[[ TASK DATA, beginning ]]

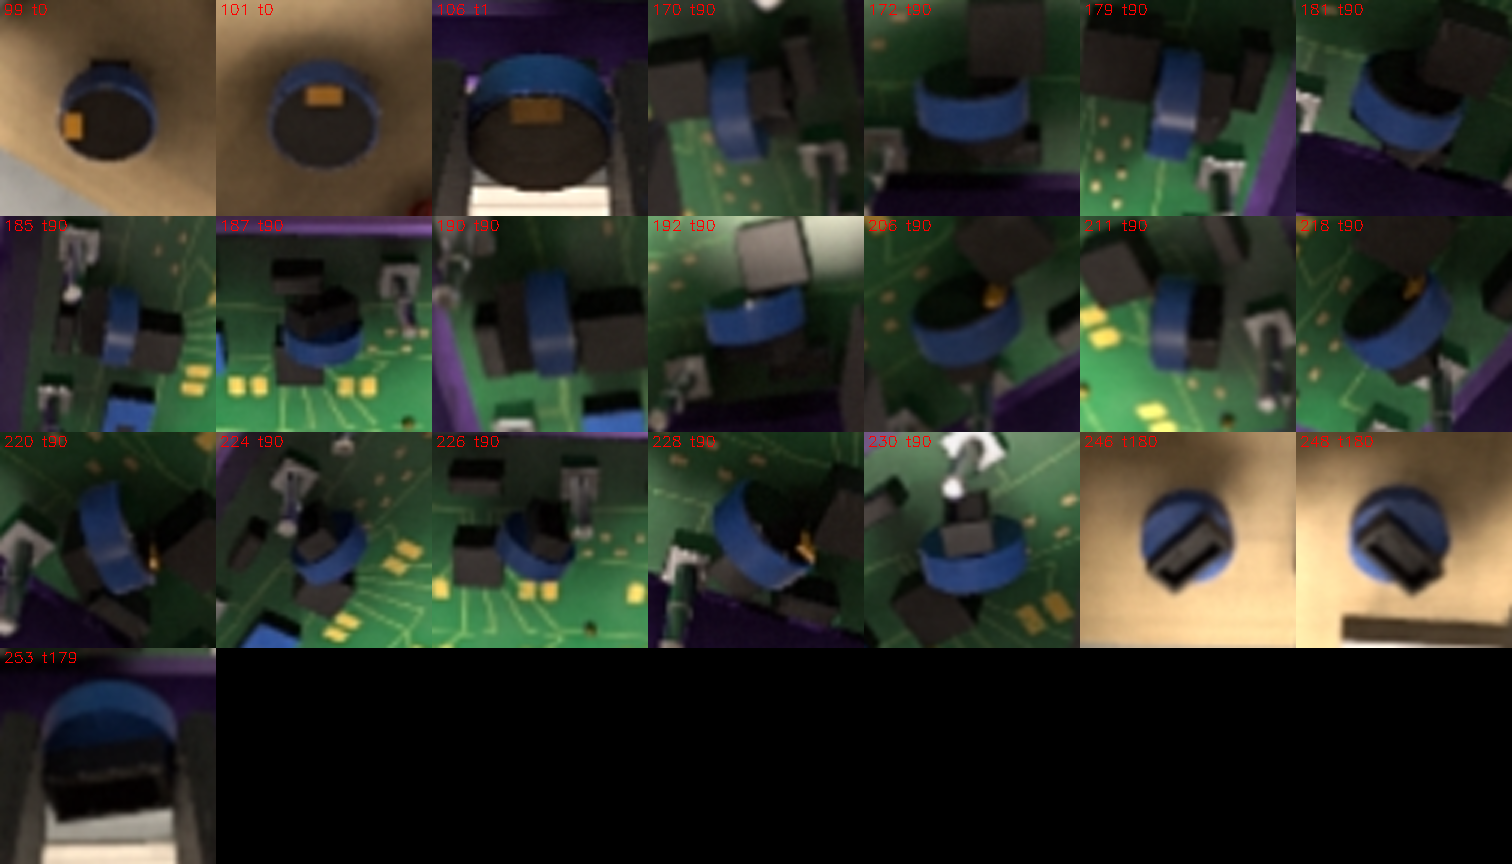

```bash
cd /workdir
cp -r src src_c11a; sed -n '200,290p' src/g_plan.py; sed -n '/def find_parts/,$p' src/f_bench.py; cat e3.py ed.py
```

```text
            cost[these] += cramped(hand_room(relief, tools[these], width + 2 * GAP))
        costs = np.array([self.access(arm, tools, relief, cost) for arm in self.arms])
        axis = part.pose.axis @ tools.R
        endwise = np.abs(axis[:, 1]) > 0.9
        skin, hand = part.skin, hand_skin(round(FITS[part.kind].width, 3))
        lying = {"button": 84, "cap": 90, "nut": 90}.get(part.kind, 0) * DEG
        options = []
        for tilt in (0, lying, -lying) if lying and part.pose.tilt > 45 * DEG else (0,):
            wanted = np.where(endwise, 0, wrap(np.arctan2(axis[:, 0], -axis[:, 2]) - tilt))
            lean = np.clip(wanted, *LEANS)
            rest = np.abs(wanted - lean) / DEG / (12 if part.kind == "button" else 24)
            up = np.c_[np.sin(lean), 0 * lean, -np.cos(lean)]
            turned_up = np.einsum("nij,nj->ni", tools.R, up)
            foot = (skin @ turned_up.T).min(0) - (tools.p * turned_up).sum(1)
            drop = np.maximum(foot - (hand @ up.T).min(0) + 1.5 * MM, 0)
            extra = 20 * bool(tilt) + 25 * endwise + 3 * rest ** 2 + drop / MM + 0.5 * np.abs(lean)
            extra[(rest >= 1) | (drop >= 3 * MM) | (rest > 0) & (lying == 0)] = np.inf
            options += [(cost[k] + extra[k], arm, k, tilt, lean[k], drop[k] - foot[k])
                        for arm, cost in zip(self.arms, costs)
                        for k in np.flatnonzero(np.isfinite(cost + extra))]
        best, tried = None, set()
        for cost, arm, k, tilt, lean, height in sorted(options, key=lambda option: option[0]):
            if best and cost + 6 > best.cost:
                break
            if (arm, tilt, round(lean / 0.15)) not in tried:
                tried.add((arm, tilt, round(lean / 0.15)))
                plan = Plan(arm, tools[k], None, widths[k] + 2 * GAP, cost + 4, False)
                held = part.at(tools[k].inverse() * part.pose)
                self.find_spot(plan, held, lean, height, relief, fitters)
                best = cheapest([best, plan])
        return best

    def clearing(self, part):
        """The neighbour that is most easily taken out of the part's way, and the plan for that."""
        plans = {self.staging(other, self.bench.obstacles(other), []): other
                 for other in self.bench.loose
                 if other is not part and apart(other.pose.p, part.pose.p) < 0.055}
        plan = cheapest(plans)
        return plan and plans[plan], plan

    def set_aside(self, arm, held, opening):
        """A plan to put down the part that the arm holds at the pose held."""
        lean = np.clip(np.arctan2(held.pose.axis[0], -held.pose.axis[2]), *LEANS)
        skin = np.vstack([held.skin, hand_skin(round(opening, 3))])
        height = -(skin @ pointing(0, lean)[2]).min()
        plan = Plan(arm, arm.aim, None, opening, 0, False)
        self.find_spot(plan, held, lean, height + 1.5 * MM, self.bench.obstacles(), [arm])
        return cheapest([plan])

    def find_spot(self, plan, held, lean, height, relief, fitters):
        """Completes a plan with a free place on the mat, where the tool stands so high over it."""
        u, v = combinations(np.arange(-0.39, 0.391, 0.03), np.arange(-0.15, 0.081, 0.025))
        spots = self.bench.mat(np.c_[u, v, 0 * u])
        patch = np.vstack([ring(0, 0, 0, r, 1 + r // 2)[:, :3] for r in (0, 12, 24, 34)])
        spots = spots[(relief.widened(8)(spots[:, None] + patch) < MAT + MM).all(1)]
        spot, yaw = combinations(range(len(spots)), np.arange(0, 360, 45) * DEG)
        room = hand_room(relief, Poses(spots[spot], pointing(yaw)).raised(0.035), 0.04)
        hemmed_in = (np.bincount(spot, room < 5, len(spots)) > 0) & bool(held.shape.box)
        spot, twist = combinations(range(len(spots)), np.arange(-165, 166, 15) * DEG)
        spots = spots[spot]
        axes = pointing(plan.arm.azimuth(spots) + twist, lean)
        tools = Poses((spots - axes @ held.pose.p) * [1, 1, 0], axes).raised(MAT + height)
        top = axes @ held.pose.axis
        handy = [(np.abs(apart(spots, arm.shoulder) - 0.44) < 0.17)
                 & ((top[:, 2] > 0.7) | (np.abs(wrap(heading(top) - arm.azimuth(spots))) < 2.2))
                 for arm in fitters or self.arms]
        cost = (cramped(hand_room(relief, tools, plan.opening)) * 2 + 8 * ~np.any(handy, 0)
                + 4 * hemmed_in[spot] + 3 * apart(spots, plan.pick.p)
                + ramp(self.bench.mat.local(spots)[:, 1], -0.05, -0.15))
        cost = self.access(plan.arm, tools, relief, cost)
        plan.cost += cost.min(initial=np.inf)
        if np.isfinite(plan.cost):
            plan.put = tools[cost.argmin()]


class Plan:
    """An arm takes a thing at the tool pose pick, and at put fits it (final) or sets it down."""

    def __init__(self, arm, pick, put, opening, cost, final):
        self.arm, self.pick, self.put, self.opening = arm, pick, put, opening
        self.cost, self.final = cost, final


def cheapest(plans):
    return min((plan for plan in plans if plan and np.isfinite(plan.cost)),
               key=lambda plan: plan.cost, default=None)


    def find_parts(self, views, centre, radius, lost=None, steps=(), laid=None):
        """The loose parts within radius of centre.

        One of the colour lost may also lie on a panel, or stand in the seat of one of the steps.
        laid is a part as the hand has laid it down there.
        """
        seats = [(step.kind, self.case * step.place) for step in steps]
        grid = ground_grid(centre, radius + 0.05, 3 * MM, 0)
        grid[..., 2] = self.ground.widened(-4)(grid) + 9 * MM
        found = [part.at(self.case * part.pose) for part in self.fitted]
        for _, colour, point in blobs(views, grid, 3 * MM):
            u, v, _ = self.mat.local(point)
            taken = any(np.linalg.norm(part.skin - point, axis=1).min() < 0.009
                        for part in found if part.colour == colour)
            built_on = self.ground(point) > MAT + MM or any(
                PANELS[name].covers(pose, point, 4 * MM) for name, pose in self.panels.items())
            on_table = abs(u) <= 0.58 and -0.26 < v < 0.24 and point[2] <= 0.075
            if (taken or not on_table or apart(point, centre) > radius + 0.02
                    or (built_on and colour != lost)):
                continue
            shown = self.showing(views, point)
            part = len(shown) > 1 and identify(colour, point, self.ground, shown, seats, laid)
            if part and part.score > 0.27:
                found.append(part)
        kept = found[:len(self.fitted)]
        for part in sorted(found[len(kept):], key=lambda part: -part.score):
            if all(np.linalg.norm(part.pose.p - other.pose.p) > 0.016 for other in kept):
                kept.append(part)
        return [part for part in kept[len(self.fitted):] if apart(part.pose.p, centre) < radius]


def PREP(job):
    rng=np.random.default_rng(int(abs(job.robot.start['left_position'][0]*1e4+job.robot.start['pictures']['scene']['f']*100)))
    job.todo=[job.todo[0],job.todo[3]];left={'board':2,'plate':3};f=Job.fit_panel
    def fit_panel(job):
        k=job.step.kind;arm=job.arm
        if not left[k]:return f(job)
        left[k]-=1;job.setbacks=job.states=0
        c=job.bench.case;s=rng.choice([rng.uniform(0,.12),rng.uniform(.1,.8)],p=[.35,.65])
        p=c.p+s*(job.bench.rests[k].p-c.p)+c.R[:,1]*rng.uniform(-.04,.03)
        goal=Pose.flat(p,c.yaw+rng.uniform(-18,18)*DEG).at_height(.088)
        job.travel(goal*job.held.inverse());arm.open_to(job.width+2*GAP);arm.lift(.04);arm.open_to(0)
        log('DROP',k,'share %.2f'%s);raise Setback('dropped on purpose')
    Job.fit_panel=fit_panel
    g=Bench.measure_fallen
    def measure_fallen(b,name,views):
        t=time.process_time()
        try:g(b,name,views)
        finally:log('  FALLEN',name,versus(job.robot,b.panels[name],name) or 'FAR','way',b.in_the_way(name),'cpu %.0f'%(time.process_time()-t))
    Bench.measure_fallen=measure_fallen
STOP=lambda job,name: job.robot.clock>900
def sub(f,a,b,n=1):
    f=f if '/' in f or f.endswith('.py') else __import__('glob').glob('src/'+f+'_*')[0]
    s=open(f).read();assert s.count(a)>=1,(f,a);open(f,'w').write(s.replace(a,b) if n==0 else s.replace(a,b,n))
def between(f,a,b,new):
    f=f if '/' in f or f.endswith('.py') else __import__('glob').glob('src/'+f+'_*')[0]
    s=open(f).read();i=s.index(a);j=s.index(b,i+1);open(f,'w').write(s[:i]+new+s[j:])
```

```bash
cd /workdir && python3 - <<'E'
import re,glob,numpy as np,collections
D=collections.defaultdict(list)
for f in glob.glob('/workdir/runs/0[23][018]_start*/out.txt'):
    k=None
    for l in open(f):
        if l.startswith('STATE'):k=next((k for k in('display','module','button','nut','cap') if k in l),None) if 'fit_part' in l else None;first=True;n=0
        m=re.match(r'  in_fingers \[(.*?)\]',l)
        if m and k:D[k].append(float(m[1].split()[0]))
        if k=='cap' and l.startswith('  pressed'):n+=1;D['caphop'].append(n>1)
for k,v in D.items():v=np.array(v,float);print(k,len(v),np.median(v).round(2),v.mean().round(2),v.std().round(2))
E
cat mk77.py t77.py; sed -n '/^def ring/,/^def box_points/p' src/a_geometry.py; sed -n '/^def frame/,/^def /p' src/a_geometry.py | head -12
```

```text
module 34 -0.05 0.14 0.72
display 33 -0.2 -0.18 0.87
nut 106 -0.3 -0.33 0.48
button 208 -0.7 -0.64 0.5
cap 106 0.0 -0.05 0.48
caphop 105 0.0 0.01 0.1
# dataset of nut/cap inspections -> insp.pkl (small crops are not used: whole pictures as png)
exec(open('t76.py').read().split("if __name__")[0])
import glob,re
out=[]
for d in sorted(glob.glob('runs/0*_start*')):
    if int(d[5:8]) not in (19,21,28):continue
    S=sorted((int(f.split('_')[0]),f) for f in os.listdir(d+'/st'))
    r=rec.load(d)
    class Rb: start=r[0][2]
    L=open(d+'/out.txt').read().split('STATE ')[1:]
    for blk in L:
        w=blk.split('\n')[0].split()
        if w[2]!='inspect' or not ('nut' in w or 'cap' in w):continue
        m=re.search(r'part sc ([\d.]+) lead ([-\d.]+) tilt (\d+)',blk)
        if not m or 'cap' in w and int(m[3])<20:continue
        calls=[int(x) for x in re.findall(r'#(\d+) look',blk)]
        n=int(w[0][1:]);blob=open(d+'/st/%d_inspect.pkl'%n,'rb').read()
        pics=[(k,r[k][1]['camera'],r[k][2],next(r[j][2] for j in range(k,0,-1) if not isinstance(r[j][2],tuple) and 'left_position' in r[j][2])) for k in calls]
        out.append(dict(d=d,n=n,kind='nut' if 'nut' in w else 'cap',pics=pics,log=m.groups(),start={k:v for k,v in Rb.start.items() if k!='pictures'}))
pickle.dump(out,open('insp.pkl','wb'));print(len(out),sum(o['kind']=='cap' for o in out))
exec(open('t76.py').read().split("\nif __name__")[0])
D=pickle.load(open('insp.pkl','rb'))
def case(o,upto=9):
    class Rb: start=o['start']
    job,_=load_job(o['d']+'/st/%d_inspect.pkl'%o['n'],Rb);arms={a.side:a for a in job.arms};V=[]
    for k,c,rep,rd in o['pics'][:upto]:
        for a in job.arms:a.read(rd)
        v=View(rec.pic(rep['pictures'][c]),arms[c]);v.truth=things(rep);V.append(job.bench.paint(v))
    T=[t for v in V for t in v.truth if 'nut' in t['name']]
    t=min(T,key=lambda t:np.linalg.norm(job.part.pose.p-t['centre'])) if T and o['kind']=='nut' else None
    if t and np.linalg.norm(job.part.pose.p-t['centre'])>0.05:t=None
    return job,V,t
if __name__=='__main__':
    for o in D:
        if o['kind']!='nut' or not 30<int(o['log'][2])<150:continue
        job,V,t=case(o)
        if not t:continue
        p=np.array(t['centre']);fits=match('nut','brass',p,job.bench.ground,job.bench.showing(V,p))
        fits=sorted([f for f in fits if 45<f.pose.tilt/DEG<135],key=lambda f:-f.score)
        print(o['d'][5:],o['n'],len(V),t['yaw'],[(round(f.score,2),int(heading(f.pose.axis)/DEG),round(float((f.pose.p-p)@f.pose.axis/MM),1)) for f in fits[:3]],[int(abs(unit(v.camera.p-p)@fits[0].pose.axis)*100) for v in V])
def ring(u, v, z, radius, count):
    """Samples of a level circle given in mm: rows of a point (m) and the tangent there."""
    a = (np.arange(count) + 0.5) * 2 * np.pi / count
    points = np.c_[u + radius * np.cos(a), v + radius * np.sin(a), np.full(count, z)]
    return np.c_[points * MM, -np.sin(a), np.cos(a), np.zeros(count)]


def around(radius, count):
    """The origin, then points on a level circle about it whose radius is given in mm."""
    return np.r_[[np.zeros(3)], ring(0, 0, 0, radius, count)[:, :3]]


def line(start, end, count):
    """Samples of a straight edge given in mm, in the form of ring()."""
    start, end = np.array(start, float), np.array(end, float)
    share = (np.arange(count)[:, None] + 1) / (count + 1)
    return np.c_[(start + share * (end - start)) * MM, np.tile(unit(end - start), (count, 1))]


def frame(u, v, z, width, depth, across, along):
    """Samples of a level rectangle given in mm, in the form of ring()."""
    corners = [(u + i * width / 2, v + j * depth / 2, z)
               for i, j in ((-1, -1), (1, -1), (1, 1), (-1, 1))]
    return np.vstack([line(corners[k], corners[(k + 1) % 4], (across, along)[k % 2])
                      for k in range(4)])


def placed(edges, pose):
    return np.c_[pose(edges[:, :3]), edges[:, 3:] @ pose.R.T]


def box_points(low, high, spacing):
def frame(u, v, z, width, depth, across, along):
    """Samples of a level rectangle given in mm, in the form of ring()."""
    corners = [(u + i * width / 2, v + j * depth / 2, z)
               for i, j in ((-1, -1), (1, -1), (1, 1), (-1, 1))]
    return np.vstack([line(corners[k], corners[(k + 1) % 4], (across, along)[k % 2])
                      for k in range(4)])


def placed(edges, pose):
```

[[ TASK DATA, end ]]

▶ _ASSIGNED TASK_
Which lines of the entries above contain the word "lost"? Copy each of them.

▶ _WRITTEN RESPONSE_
    def find_parts(self, views, centre, radius, lost=None, steps=(), laid=None):
        One of the colour lost may also lie on a panel, or stand in the seat of one of the steps.
                    or (built_on and colour != lost)):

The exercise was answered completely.